Onun içindir ki kuran ve yapan birlikteliği de
makbulumüzdür diyoruz.
Bu maddi ve manevi kirlenmenin nereden neş'et
ettiğini birazdan diyeceğiz. Demeden önce bu maddi
ve manevi çevre kirlenmesi, maalesef halimizi yakın
ve uzak mazimizi değerlendirmede elimizi-kolumuzu
bağlamaktadır.
Bu maddi ve manevi çevre kirlenmesinin doğduğu yer
ondokuzuncu yüzyıl batı dünyası pozitivizmidir.
Yalnız ülkemiz değil; bağlanmak mecburiyetinde
bırakıldığımız batı dahi bu anlayışın kıskacında
kalmıştır.
Bu anlayış iyice irdelenmeden ne devlet alanındaki
sıkıntılarımız ne de iktisadî, sınaî ve malî
alanlardaki sıkıntılarımız anlaşılabilir. Bu
durumda, problem sadece yönetenler ve onların
yönetim teşkilatı olan devlette değil; aynı zamanda
yönetilende yani halkda da, millette de vardır.
Yönetilenlerin böyle büyük bir problemi olmasa
teşkilat şemalarında harici bir baskıyla kabul
edilen gayri müsaittik telafi edilebilmektedir.
Bunu ikinci dünya savaşı sonrası Almanya'sında ve
Japonya'sında görmekteyiz.
Pozitivizmin bizim bilmemize gerek duymadan
öğrettiği ilim alanındaki anlayışı
okuma yazma sayımız arttıkça kötü etkilerini yayarak
göstermektedir. İlim adına ama din gibi iman
etmemiz istenen pozitivist anlayış ülkenin her
sahasını kaplayınca, her insanın gizli inancı haline
gelince devlette, siyasette, iktisatta, maliyede
görülen kaoslar, krizler tesadüfi olmasa gerek.
Pozitivismin batıdaki ve ülkemizdeki tahribatını
sayıp döküp onun bir reddiyesini yapacak değilim ama
şunu da demeden geçe-miyeceğim; bu dinin kurucusu A.
Comte'un yazdığı dört ciltlik "Pozitif Politika
Sistemi" isimli eseri daha Türkçe'ye çevrilmemiştir.
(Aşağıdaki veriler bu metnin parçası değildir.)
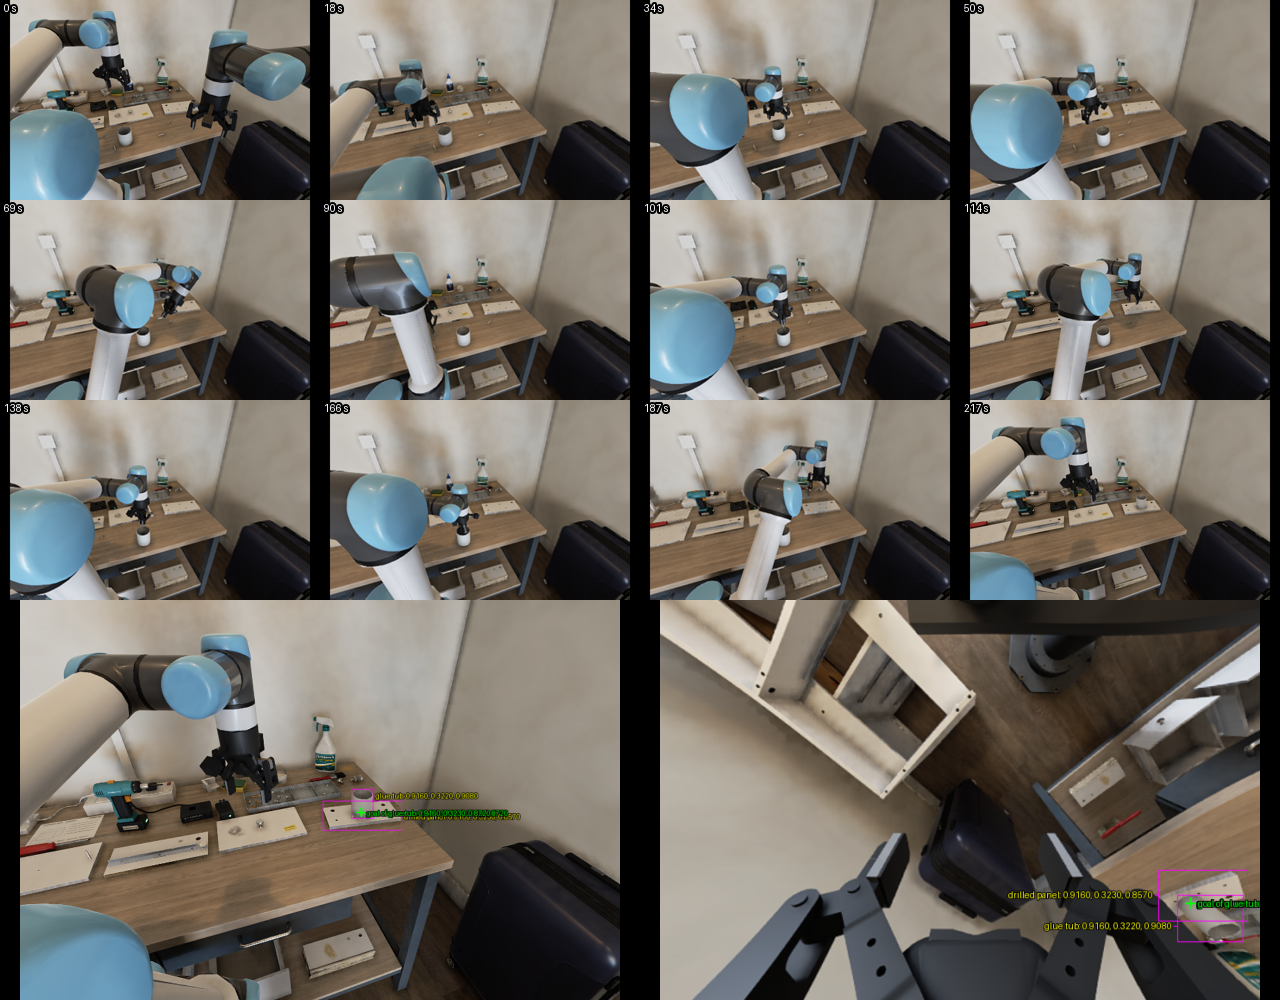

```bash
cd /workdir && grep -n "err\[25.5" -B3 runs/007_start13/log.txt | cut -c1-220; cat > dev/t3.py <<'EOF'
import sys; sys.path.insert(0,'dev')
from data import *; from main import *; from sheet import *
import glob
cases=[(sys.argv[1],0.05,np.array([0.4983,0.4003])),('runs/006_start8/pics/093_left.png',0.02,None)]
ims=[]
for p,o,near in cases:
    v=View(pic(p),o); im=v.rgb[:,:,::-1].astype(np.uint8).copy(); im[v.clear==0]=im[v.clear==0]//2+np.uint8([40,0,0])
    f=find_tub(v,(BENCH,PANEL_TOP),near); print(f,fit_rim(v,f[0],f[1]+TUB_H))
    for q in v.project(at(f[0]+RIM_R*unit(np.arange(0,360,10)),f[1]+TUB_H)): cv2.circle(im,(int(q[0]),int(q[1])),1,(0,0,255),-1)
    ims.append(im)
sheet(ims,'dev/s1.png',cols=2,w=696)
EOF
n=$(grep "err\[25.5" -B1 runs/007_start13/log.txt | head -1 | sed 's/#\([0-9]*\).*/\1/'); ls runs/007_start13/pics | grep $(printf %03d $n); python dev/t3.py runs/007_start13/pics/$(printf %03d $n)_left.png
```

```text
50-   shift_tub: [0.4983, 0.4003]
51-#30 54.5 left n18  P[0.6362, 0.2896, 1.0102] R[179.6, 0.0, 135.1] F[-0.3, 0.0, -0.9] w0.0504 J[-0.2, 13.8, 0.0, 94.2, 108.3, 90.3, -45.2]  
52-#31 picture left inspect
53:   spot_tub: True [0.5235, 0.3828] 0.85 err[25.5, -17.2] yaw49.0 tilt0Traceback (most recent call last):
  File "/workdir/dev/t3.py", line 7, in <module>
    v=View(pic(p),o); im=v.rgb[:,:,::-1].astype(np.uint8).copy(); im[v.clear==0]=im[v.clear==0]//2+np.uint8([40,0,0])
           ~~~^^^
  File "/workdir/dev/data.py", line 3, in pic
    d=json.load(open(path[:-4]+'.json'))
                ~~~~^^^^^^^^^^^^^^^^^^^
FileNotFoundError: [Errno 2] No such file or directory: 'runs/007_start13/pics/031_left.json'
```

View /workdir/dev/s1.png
Onun için diyorum bilmemize gerek duymadan
öğrettiği ilim anlayışı diye!.. Böylece
belirttikten sonra dünyada ve ülkemizde özellikle
son yıllarda ilmi sahada etkin bir şekilde
reddiyeler yapılmaktadır. Lakin bütün bir sistem
ikiyüzyıldır bu dinin ağıyla örülmüş olduğundan bu
reddiyelerin pratik alanda kıy-met-i harbiyeleri pek
hissedilmemektedir.
Bu hakimiyet yitirme aşamasında biz dehalanmızi,
kahramanlarımızı ve velilerimizi bulabilirsek, hem
ikiyüzyılımızı hem ondan önceki asırlarımızı hem de
kuracağımız yarınlarımızı daha iyi daha doğru daha
güzel değerlendirebiliriz. Bütün bu daha iyi, daha
güzel, daha doğru yalnız insanımız için değil; bütün
insanlık için olacaktır. Bu, insanın sadece bu
dünyadaki mutluluğuna değil; aynı zamanda öte
dünyadaki mutluluğuna da kefil olacaktır.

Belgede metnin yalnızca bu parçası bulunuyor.